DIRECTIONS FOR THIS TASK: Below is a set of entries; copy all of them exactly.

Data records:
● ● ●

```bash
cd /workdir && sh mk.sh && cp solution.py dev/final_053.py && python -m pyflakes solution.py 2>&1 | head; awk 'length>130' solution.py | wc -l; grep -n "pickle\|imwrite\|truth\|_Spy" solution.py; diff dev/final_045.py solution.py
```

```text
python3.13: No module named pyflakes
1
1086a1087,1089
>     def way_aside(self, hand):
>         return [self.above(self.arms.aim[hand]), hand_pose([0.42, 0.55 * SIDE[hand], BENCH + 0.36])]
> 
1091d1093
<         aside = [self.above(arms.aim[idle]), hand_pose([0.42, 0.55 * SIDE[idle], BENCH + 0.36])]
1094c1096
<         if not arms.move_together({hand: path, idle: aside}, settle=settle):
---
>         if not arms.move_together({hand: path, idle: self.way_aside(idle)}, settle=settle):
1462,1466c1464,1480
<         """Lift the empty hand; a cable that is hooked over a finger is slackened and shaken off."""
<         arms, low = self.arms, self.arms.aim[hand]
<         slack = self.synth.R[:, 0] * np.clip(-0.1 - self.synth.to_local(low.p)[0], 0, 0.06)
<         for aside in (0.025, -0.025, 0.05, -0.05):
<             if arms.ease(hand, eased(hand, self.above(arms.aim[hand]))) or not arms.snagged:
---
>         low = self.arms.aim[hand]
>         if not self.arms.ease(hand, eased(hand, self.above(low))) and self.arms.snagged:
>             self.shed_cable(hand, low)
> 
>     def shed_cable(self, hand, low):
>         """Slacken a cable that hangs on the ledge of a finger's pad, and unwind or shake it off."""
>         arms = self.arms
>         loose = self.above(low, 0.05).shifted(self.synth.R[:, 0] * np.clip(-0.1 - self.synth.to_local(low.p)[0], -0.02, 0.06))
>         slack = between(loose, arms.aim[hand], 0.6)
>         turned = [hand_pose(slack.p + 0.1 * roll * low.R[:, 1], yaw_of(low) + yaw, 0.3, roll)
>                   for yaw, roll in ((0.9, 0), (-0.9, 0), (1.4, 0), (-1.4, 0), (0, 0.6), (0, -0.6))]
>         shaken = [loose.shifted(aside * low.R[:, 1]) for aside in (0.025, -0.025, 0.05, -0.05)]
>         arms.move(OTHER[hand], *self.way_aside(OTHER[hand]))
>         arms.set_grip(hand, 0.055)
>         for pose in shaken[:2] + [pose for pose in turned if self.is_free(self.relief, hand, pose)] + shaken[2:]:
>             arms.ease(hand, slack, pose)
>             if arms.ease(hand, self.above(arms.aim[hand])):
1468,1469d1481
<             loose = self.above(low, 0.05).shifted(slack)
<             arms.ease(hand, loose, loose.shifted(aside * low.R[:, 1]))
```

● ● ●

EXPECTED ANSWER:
```bash
cd /workdir && sh mk.sh && cp solution.py dev/final_053.py && python -m pyflakes solution.py 2>&1 | head; awk 'length>130' solution.py | wc -l; grep -n "pickle\|imwrite\|truth\|_Spy" solution.py; diff dev/final_045.py solution.py
```

```text
python3.13: No module named pyflakes
1
1086a1087,1089
>     def way_aside(self, hand):
>         return [self.above(self.arms.aim[hand]), hand_pose([0.42, 0.55 * SIDE[hand], BENCH + 0.36])]
> 
1091d1093
<         aside = [self.above(arms.aim[idle]), hand_pose([0.42, 0.55 * SIDE[idle], BENCH + 0.36])]
1094c1096
<         if not arms.move_together({hand: path, idle: aside}, settle=settle):
---
>         if not arms.move_together({hand: path, idle: self.way_aside(idle)}, settle=settle):
1462,1466c1464,1480
<         """Lift the empty hand; a cable that is hooked over a finger is slackened and shaken off."""
<         arms, low = self.arms, self.arms.aim[hand]
<         slack = self.synth.R[:, 0] * np.clip(-0.1 - self.synth.to_local(low.p)[0], 0, 0.06)
<         for aside in (0.025, -0.025, 0.05, -0.05):
<             if arms.ease(hand, eased(hand, self.above(arms.aim[hand]))) or not arms.snagged:
---
>         low = self.arms.aim[hand]
>         if not self.arms.ease(hand, eased(hand, self.above(low))) and self.arms.snagged:
>             self.shed_cable(hand, low)
> 
>     def shed_cable(self, hand, low):
>         """Slacken a cable that hangs on the ledge of a finger's pad, and unwind or shake it off."""
>         arms = self.arms
>         loose = self.above(low, 0.05).shifted(self.synth.R[:, 0] * np.clip(-0.1 - self.synth.to_local(low.p)[0], -0.02, 0.06))
>         slack = between(loose, arms.aim[hand], 0.6)
>         turned = [hand_pose(slack.p + 0.1 * roll * low.R[:, 1], yaw_of(low) + yaw, 0.3, roll)
>                   for yaw, roll in ((0.9, 0), (-0.9, 0), (1.4, 0), (-1.4, 0), (0, 0.6), (0, -0.6))]
>         shaken = [loose.shifted(aside * low.R[:, 1]) for aside in (0.025, -0.025, 0.05, -0.05)]
>         arms.move(OTHER[hand], *self.way_aside(OTHER[hand]))
>         arms.set_grip(hand, 0.055)
>         for pose in shaken[:2] + [pose for pose in turned if self.is_free(self.relief, hand, pose)] + shaken[2:]:
>             arms.ease(hand, slack, pose)
>             if arms.ease(hand, self.above(arms.aim[hand])):
1468,1469d1481
<             loose = self.above(low, 0.05).shifted(slack)
<             arms.ease(hand, loose, loose.shifted(aside * low.R[:, 1]))
```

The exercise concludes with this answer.